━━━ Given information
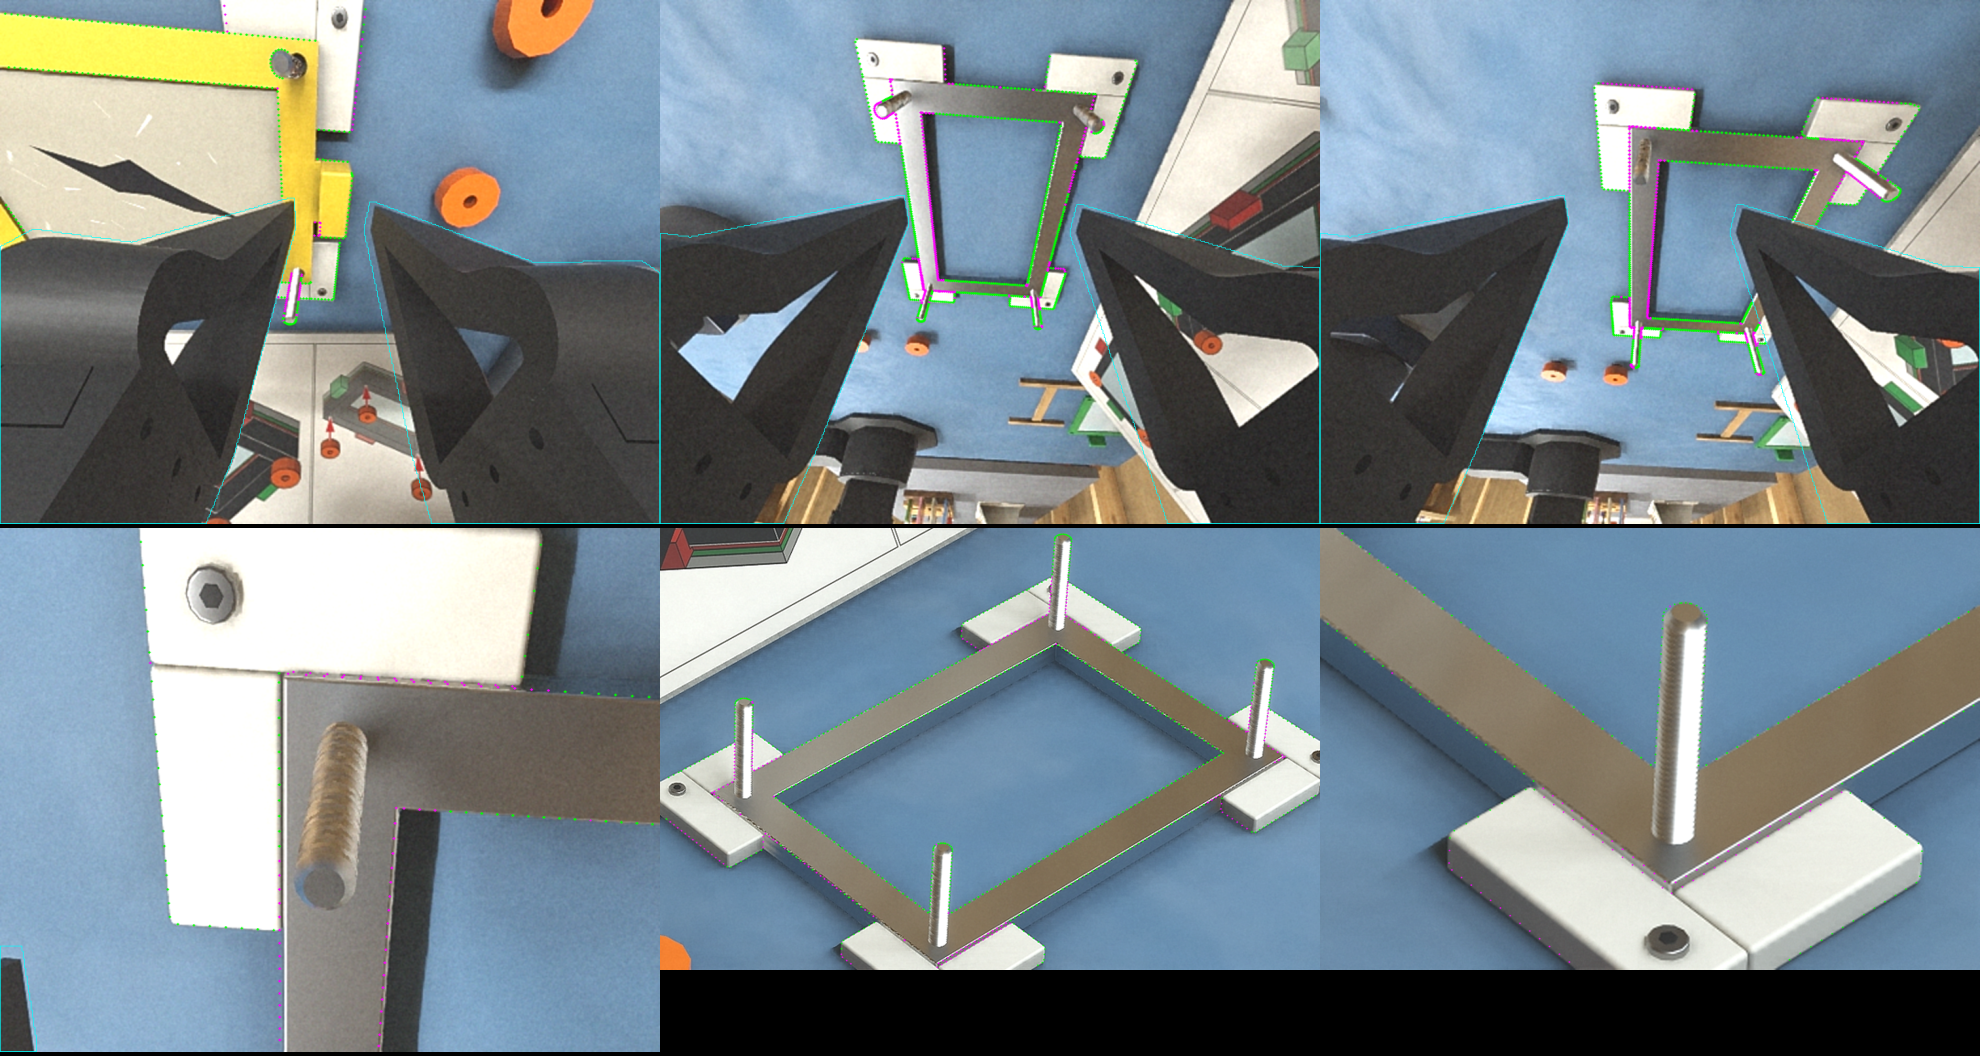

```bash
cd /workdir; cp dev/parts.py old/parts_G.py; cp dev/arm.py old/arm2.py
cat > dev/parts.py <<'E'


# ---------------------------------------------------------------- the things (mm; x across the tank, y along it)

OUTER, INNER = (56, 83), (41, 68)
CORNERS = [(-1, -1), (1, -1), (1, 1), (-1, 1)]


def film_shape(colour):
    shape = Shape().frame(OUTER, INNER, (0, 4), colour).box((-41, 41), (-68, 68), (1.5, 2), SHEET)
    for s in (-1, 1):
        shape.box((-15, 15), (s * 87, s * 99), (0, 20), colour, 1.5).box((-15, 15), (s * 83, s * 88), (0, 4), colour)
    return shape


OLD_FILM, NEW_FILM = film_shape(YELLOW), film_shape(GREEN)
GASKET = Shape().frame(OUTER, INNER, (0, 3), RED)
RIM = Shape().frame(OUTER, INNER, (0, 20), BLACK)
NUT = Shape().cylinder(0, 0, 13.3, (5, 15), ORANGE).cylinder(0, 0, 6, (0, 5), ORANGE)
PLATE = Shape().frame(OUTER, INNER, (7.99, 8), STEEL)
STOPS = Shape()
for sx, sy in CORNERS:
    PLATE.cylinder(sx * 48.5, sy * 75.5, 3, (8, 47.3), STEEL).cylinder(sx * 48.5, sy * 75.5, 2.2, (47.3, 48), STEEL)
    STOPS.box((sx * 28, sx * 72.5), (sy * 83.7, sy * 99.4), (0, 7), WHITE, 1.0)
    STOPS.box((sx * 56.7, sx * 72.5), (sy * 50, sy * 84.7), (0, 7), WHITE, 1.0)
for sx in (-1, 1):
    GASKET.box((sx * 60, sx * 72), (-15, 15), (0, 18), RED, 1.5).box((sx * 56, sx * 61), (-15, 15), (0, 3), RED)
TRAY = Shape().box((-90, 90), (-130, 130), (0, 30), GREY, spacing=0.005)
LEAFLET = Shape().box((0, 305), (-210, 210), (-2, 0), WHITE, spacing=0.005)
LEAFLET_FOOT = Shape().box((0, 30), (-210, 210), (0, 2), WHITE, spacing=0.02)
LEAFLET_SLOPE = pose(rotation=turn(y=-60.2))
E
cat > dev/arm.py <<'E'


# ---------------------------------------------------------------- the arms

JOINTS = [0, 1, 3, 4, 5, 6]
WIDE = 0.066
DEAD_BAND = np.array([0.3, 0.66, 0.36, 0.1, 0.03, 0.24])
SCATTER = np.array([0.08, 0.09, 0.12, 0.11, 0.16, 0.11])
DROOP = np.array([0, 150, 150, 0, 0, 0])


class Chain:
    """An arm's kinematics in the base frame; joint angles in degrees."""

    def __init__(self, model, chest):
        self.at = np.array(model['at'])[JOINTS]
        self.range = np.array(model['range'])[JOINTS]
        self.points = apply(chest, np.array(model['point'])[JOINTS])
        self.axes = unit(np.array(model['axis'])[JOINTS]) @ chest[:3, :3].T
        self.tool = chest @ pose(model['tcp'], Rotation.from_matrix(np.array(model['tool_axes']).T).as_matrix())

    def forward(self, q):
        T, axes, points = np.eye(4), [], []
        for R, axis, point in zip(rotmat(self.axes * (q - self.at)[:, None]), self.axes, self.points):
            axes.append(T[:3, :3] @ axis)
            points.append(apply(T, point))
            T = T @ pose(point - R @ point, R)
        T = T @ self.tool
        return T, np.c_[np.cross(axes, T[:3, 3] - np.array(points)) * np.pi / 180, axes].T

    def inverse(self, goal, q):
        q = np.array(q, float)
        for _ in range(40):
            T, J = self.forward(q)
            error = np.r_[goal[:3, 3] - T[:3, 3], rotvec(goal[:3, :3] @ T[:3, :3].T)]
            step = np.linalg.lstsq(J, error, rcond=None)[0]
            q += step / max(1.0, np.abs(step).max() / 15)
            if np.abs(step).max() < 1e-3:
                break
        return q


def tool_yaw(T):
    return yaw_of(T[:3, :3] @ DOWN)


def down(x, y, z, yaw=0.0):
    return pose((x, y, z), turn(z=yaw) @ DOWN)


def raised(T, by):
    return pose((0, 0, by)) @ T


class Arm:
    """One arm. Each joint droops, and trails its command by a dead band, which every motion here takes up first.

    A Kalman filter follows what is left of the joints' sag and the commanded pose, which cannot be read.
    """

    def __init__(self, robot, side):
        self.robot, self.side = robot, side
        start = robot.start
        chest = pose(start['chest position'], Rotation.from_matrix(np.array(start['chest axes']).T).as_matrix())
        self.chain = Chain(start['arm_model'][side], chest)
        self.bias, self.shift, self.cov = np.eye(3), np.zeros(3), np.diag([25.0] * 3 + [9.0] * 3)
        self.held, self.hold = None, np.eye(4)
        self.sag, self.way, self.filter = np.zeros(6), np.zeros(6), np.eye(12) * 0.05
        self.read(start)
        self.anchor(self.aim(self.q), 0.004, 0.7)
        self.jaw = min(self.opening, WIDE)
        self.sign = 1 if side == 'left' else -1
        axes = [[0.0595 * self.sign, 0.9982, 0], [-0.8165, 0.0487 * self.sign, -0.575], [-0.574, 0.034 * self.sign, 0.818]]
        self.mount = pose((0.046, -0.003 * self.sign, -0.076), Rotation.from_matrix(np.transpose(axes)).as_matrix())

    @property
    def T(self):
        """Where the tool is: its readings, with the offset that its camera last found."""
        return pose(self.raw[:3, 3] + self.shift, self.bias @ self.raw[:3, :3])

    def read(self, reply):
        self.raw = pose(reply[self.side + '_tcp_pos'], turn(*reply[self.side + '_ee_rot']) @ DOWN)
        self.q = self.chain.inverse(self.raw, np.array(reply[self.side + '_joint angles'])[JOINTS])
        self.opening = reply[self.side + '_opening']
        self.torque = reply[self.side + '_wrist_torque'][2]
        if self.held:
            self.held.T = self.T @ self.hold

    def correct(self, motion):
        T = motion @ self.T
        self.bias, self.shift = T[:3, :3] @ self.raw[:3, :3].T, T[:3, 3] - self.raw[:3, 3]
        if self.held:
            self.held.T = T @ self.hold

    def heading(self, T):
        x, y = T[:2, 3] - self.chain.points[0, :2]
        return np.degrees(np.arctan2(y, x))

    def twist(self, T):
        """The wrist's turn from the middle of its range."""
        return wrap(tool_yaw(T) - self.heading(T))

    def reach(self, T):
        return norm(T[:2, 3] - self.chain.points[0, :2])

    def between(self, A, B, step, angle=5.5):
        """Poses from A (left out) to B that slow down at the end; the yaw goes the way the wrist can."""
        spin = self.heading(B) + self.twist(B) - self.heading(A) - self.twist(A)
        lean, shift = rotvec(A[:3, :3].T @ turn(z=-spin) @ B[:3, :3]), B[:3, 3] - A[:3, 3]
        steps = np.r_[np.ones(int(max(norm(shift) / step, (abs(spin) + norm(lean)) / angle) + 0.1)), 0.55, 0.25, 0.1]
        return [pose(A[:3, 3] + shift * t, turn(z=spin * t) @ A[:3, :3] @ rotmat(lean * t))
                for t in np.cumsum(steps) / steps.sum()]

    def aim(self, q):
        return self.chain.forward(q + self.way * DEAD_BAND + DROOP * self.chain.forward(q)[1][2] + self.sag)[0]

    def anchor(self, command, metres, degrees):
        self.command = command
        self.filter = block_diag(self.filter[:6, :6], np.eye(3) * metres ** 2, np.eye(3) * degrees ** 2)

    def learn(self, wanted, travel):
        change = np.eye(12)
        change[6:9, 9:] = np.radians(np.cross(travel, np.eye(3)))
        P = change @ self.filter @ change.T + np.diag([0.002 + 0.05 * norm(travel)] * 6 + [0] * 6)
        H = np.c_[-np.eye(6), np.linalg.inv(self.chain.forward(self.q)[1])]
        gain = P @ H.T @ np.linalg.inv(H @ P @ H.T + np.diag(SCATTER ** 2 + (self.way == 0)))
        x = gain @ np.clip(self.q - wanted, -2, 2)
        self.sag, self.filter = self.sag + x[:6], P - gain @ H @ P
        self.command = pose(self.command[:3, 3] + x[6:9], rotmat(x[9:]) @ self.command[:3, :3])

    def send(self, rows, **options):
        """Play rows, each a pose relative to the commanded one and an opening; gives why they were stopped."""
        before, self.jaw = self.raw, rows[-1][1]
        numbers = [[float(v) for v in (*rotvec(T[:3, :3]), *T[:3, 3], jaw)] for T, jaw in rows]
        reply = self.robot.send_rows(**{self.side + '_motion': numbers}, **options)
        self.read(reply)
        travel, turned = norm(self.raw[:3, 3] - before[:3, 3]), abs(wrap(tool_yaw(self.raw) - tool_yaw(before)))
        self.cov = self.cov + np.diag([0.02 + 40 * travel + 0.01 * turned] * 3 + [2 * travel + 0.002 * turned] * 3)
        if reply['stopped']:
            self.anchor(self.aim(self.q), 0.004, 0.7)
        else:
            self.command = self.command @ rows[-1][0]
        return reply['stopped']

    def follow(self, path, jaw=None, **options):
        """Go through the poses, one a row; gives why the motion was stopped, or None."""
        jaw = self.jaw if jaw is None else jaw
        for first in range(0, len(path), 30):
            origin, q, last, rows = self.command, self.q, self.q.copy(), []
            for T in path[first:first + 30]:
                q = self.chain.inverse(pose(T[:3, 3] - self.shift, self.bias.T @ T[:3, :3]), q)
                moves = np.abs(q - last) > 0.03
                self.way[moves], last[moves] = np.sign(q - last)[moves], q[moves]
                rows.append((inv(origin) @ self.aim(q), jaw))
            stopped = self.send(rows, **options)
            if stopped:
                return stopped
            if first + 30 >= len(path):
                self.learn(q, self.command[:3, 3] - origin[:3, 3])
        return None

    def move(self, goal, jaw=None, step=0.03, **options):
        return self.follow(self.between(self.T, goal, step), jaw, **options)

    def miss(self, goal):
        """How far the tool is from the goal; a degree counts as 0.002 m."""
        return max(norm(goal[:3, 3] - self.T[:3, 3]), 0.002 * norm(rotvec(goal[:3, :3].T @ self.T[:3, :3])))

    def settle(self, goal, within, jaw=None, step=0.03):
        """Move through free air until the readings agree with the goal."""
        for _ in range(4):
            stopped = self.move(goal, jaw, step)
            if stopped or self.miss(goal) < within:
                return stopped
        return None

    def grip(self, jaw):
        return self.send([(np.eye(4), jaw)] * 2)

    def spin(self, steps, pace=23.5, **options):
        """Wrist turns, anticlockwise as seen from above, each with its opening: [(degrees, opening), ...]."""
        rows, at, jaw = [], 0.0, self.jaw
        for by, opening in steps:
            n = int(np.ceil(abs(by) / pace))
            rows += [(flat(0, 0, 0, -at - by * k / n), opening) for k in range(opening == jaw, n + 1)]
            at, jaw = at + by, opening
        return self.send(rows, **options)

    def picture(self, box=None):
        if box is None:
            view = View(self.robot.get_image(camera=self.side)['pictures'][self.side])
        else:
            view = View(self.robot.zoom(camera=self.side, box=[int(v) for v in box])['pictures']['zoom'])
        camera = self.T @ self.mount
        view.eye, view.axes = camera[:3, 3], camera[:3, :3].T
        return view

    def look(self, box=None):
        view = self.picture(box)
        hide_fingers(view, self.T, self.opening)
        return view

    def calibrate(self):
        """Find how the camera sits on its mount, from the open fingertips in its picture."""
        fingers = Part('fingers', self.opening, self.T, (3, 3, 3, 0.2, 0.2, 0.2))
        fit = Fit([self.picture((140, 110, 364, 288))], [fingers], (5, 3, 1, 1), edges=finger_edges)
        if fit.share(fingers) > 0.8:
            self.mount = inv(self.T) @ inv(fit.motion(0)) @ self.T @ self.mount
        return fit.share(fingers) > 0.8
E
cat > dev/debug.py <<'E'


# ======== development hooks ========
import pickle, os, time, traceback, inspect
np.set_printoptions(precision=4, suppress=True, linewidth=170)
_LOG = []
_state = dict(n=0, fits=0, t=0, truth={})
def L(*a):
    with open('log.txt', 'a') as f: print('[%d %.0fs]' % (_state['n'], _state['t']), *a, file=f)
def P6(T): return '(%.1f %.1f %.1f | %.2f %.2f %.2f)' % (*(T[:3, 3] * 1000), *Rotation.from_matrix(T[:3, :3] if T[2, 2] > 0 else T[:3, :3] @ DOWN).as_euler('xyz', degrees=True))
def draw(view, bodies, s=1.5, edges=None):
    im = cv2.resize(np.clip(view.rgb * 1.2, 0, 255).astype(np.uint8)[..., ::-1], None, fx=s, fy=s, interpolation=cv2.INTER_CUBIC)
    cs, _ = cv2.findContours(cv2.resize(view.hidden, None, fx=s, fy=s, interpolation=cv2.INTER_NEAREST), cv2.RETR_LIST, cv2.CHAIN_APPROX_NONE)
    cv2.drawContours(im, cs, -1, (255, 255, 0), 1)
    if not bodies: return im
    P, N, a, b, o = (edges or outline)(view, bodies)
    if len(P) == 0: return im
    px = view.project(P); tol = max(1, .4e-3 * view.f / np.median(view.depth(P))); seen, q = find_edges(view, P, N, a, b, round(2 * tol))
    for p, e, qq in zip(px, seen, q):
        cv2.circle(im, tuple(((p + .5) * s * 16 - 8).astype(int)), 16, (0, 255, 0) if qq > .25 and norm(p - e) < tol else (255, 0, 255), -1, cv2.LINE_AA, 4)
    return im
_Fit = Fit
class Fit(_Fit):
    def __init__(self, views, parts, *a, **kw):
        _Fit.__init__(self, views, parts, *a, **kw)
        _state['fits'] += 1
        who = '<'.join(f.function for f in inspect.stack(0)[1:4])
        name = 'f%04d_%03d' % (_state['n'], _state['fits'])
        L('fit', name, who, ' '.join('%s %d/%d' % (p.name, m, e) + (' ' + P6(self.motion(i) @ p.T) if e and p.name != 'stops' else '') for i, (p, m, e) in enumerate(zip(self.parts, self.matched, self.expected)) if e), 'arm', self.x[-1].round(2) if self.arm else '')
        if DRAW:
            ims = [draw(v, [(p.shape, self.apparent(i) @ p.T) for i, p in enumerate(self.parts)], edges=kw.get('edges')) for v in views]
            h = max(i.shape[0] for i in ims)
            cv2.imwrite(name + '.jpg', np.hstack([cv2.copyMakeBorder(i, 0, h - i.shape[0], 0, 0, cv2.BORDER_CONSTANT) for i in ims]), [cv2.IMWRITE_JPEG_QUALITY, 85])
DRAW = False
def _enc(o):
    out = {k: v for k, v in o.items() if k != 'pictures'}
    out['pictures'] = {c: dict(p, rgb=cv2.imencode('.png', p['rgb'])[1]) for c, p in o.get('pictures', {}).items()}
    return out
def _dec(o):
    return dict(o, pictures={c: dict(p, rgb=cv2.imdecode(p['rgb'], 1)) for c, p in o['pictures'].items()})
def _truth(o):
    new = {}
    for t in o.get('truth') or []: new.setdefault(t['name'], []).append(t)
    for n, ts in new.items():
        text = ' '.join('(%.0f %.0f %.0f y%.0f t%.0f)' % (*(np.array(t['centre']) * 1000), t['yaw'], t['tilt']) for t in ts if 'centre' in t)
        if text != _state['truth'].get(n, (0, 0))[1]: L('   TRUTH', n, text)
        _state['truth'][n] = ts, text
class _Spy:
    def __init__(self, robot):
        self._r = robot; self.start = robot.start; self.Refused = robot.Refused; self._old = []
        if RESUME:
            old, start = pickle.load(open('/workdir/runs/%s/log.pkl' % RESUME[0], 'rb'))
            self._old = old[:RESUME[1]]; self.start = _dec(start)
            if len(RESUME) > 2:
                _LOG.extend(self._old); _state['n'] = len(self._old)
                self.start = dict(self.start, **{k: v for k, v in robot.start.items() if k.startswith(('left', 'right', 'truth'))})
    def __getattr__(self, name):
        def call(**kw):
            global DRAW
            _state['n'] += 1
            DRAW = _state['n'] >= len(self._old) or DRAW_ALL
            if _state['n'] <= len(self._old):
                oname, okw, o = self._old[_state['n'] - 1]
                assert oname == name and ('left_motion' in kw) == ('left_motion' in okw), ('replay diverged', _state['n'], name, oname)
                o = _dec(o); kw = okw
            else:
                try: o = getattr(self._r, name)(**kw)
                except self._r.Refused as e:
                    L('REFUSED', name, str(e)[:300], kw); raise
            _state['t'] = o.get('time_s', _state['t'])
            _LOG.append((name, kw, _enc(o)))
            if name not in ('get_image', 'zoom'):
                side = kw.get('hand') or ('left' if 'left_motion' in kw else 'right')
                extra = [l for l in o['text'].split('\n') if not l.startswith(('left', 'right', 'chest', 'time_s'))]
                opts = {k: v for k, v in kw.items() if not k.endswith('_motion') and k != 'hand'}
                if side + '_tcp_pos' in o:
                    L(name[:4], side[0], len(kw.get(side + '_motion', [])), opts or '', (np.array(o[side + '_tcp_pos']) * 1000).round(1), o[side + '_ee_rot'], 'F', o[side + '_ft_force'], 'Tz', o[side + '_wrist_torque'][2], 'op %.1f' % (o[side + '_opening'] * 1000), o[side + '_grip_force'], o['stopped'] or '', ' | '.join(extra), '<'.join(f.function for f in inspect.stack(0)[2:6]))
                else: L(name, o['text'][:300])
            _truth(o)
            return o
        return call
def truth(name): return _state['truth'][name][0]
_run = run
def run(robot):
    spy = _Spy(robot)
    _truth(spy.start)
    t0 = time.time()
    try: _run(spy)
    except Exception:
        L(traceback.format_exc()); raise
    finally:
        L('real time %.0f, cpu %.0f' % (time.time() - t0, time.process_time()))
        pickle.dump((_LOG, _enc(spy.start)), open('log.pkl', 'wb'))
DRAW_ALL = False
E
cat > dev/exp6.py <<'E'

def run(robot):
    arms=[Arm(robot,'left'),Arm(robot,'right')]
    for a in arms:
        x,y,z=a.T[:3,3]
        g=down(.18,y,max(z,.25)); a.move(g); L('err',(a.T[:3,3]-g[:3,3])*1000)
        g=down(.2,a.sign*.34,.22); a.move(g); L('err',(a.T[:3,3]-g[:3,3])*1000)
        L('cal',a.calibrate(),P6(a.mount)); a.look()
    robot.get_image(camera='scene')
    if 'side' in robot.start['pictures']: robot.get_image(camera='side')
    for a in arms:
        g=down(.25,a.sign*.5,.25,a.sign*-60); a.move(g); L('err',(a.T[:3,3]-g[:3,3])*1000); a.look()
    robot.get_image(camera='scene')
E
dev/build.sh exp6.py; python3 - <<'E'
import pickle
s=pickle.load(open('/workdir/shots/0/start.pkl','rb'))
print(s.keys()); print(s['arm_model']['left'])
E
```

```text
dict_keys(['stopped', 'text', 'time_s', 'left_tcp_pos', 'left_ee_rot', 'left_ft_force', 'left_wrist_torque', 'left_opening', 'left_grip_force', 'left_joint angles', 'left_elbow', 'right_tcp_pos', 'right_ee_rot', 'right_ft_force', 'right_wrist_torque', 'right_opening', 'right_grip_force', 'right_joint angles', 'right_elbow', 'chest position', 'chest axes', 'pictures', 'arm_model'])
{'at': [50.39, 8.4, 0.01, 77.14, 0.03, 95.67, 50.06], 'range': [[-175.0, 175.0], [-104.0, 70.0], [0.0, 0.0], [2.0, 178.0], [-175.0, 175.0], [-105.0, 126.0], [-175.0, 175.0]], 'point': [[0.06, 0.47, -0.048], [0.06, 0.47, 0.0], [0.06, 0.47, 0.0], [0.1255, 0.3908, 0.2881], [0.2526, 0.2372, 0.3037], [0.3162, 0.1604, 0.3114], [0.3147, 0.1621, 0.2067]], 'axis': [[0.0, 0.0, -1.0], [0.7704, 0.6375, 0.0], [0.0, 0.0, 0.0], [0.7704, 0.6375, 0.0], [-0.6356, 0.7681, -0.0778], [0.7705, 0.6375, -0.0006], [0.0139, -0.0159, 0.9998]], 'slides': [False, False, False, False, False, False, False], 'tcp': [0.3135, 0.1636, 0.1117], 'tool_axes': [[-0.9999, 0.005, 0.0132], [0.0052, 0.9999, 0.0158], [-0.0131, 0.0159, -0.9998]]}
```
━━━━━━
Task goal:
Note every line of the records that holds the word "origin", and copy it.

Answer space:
            origin, q, last, rows = self.command, self.q, self.q.copy(), []
                rows.append((inv(origin) @ self.aim(q), jaw))
                self.learn(q, self.command[:3, 3] - origin[:3, 3])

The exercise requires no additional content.